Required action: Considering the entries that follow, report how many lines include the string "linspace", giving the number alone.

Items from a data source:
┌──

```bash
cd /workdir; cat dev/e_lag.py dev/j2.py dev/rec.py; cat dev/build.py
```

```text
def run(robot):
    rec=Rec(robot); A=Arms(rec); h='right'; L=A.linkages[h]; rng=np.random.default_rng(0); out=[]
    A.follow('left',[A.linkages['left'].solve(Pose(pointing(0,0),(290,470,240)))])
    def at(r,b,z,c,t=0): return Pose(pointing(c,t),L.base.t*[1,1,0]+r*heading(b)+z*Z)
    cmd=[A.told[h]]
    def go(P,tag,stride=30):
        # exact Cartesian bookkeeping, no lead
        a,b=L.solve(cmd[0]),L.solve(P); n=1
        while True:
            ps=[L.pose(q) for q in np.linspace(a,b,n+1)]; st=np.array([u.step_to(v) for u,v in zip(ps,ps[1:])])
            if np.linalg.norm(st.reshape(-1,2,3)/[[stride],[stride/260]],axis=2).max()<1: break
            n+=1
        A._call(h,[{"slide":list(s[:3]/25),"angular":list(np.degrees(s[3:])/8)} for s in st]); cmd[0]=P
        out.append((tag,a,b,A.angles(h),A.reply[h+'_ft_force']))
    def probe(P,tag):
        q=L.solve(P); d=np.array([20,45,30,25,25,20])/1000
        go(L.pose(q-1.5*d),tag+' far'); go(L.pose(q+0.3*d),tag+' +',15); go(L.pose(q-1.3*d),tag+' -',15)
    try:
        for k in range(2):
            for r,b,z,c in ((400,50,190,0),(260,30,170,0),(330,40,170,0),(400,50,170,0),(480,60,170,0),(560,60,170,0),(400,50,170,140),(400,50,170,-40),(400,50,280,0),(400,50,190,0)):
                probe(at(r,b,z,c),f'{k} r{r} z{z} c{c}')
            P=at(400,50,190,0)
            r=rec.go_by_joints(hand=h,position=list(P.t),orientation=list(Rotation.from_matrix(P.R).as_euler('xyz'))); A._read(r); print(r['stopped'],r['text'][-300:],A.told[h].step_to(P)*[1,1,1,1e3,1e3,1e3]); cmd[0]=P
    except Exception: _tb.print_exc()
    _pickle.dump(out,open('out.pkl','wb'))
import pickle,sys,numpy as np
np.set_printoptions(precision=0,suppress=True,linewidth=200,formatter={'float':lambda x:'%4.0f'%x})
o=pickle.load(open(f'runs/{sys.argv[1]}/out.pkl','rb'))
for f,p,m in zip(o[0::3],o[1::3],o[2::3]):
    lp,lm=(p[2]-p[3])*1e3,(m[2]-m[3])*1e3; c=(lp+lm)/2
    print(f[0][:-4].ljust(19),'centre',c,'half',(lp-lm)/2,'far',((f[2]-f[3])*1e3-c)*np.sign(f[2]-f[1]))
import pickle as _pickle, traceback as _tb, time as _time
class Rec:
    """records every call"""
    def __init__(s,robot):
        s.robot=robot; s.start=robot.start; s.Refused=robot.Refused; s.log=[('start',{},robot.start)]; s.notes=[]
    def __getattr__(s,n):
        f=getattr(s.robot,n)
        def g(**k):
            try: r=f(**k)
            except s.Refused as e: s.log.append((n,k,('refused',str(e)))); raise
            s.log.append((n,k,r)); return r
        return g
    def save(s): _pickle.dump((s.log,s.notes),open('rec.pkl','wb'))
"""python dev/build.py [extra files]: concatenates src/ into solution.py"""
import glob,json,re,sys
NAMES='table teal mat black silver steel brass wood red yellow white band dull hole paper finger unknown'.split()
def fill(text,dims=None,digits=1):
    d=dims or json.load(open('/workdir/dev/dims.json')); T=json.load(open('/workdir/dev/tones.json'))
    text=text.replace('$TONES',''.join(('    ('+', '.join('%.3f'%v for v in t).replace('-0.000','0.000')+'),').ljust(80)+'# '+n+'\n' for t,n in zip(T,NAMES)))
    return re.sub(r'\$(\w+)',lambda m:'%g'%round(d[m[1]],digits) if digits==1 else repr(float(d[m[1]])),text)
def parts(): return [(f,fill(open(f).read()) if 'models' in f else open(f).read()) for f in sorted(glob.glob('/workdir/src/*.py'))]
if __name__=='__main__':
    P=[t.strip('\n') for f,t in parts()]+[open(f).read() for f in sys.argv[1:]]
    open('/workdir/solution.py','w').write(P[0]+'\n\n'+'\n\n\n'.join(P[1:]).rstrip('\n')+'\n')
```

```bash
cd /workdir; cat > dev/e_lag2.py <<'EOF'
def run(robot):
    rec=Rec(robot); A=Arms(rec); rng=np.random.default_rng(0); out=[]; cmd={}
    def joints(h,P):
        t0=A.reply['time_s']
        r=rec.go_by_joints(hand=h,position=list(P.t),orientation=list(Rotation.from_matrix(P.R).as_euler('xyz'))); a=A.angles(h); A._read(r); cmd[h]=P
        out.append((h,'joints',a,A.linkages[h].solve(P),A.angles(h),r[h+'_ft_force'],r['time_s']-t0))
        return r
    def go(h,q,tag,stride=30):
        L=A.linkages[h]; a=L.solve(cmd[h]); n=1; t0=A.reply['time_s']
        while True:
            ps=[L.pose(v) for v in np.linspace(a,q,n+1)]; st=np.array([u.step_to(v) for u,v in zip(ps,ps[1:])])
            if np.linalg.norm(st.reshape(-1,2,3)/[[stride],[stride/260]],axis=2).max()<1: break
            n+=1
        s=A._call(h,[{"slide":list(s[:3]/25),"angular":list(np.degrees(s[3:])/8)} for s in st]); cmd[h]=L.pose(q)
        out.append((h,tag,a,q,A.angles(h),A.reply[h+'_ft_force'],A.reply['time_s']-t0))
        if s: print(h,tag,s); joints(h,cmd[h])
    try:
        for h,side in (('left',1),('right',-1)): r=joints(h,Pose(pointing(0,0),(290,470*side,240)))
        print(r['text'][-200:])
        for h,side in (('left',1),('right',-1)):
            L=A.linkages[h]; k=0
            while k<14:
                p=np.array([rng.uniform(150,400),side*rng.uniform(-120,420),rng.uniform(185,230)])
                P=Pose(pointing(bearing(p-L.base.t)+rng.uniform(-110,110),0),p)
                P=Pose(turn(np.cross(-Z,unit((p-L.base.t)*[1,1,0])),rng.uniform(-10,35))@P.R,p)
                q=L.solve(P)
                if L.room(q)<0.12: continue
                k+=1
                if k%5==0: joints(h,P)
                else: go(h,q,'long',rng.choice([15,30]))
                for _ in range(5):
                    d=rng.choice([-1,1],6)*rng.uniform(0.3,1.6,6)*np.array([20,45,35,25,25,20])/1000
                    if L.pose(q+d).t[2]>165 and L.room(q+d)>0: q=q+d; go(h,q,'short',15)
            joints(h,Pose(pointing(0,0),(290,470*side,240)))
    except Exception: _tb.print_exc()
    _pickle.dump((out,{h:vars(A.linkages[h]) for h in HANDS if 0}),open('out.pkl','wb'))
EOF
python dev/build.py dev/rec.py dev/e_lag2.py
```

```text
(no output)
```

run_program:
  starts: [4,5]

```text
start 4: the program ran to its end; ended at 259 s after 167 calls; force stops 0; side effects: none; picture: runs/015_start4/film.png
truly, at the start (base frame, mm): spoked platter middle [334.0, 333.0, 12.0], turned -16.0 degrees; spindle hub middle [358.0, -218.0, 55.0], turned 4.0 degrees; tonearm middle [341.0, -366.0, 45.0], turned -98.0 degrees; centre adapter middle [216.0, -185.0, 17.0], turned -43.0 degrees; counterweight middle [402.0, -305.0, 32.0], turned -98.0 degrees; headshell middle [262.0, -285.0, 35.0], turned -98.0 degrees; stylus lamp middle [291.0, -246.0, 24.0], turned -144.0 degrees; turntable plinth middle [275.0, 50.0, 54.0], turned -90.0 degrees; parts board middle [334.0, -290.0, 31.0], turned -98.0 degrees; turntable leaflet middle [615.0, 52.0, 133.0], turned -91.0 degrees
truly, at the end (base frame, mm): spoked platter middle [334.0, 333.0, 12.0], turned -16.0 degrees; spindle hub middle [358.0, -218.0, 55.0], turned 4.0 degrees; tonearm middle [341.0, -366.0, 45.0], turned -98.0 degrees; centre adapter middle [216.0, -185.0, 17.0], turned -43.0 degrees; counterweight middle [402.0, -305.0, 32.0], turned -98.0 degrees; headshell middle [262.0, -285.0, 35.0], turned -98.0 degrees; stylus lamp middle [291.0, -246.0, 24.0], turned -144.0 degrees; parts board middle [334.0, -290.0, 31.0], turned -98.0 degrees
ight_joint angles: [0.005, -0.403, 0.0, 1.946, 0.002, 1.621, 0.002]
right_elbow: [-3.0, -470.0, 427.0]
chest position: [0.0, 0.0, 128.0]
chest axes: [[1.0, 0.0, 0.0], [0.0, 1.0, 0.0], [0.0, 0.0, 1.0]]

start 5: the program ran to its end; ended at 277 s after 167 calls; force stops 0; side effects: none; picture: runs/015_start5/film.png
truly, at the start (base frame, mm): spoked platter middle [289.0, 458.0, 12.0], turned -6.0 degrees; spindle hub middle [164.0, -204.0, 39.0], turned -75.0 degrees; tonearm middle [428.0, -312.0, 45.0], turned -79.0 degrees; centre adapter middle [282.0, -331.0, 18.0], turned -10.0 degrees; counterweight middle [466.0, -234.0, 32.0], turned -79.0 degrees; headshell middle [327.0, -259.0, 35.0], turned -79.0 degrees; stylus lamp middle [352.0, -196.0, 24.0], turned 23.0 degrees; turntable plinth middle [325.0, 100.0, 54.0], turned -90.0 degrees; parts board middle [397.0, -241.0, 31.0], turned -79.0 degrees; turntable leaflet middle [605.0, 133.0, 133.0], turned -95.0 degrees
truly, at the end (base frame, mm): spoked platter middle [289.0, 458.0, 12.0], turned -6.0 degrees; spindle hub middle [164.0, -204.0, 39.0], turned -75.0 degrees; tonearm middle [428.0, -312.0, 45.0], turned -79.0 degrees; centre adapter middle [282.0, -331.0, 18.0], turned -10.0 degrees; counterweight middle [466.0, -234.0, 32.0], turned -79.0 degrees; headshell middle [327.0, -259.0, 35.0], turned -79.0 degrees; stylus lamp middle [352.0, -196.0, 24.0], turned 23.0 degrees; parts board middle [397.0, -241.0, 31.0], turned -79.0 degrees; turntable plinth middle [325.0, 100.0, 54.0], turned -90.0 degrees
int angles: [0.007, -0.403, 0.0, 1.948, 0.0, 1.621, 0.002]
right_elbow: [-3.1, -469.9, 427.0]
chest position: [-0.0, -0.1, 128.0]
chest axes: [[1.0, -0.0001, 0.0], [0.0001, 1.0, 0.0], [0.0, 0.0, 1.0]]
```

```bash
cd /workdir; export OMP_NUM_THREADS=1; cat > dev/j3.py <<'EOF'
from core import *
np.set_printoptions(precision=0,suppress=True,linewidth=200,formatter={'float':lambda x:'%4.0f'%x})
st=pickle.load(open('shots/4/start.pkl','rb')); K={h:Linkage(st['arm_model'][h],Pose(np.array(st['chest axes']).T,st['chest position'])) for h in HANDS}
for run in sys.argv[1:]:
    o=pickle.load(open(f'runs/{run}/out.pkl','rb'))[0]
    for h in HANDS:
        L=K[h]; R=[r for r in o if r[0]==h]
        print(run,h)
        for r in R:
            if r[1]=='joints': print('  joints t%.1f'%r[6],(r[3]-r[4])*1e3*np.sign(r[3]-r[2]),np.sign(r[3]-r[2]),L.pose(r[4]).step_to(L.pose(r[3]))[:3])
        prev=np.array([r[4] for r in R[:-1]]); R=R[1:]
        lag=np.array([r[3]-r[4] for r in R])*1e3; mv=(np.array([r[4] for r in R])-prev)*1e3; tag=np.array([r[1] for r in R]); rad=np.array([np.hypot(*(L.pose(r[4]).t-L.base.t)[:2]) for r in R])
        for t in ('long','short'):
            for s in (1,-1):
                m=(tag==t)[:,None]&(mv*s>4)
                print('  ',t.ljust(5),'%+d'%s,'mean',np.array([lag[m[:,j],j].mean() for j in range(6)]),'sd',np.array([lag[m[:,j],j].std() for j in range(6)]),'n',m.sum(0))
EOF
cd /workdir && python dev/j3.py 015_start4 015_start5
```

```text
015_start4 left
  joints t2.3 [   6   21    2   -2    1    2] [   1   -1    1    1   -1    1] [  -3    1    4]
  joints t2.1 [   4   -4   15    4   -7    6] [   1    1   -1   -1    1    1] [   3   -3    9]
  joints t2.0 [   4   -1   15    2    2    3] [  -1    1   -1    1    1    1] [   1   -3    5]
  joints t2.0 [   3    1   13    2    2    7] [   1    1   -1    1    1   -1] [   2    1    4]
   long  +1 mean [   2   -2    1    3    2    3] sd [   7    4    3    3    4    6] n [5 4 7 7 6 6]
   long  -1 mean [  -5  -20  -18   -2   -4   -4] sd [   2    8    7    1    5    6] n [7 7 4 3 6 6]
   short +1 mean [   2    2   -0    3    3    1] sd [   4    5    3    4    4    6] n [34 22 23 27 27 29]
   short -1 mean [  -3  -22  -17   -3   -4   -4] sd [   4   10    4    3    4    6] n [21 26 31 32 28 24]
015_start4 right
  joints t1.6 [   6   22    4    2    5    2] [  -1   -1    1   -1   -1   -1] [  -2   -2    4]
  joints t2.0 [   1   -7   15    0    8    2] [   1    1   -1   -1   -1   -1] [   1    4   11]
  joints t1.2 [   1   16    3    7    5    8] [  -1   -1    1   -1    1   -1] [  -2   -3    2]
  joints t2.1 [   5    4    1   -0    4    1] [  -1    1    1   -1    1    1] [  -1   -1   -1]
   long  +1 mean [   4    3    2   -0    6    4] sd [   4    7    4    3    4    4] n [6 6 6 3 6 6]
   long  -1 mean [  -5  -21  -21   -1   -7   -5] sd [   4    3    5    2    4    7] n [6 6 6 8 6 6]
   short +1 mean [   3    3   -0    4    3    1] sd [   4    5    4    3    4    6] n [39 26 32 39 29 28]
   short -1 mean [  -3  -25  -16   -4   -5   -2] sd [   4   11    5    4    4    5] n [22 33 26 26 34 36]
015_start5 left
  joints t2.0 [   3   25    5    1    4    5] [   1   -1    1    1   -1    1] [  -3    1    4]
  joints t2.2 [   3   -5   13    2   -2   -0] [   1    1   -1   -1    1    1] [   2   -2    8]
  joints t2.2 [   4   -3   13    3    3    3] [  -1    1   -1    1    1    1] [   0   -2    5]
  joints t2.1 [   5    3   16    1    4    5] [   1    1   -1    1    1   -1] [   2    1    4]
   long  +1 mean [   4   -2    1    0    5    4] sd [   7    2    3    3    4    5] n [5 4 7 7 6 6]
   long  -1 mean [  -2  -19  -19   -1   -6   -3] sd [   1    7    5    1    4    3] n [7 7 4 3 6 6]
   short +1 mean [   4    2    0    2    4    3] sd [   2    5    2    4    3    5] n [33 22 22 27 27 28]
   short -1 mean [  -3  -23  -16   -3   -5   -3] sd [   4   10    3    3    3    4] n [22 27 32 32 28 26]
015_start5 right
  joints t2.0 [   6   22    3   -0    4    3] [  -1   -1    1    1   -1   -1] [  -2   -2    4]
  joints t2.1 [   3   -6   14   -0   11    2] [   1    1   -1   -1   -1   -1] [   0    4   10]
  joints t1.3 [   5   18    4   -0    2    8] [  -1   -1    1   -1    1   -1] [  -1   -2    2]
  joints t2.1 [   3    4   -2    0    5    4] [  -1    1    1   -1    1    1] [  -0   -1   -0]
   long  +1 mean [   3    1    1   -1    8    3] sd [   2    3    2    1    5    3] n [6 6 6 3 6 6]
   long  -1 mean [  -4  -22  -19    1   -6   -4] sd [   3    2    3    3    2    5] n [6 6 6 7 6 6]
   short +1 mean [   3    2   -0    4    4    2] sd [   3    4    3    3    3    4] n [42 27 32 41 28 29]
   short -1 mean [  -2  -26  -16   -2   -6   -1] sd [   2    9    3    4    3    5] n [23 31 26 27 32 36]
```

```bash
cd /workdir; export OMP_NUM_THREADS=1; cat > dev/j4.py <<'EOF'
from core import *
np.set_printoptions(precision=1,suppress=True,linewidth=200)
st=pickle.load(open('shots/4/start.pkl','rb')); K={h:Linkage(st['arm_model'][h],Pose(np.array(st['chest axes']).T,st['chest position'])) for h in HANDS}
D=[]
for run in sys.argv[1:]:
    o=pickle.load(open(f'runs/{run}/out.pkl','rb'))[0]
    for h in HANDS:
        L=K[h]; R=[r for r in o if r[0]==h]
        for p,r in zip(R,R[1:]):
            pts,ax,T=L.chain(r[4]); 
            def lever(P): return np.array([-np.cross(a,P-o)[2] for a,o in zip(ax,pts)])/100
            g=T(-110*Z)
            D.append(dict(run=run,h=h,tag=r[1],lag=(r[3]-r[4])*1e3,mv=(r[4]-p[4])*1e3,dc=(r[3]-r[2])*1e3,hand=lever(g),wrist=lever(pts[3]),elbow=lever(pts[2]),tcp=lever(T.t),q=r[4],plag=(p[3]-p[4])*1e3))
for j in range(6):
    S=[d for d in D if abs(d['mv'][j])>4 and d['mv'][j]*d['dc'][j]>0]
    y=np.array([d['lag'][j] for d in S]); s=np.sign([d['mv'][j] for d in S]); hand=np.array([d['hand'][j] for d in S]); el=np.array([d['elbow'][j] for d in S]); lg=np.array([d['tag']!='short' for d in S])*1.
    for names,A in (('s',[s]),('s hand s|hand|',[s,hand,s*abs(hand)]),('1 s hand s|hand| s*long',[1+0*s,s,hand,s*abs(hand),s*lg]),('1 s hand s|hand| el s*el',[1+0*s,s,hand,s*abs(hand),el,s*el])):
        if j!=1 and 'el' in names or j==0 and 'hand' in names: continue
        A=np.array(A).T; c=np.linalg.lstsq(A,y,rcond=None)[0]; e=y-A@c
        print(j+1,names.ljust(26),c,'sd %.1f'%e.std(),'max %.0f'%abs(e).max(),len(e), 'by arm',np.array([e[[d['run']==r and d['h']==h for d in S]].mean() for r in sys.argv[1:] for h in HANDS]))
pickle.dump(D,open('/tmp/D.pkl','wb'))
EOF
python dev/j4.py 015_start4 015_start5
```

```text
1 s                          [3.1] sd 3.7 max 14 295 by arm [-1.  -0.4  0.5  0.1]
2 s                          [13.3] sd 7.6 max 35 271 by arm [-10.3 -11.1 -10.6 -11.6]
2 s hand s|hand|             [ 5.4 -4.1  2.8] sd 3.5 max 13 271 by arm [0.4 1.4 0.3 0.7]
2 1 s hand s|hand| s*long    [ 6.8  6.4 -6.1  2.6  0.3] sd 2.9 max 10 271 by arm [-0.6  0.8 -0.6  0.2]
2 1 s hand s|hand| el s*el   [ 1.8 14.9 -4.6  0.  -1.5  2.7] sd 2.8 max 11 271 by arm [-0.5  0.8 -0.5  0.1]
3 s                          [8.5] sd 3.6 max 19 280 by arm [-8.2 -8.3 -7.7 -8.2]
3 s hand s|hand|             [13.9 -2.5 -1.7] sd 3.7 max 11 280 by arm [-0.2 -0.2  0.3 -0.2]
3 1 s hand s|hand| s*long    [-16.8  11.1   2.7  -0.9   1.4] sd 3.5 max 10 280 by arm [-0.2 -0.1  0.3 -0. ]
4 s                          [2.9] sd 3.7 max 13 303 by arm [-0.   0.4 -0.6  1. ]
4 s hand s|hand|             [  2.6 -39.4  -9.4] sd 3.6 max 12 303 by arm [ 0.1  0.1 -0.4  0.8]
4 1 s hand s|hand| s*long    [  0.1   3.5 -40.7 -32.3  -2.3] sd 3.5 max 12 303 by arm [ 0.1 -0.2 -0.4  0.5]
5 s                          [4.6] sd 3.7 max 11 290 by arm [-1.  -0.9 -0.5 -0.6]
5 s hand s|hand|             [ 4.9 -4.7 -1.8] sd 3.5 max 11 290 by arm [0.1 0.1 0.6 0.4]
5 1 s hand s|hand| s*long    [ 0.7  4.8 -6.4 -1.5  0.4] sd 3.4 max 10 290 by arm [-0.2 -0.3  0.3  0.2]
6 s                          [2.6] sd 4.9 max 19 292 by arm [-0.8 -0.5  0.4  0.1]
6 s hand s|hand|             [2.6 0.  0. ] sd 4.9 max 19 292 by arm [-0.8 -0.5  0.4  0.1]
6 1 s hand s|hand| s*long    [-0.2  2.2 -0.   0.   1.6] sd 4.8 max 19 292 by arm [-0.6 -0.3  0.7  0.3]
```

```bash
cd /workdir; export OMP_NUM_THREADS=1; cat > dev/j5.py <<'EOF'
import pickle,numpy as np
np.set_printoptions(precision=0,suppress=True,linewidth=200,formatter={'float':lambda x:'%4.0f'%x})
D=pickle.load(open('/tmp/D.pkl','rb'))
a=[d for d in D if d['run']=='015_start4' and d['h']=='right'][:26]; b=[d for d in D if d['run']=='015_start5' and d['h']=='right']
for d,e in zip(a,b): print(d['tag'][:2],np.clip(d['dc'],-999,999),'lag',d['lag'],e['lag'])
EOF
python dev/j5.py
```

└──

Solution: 2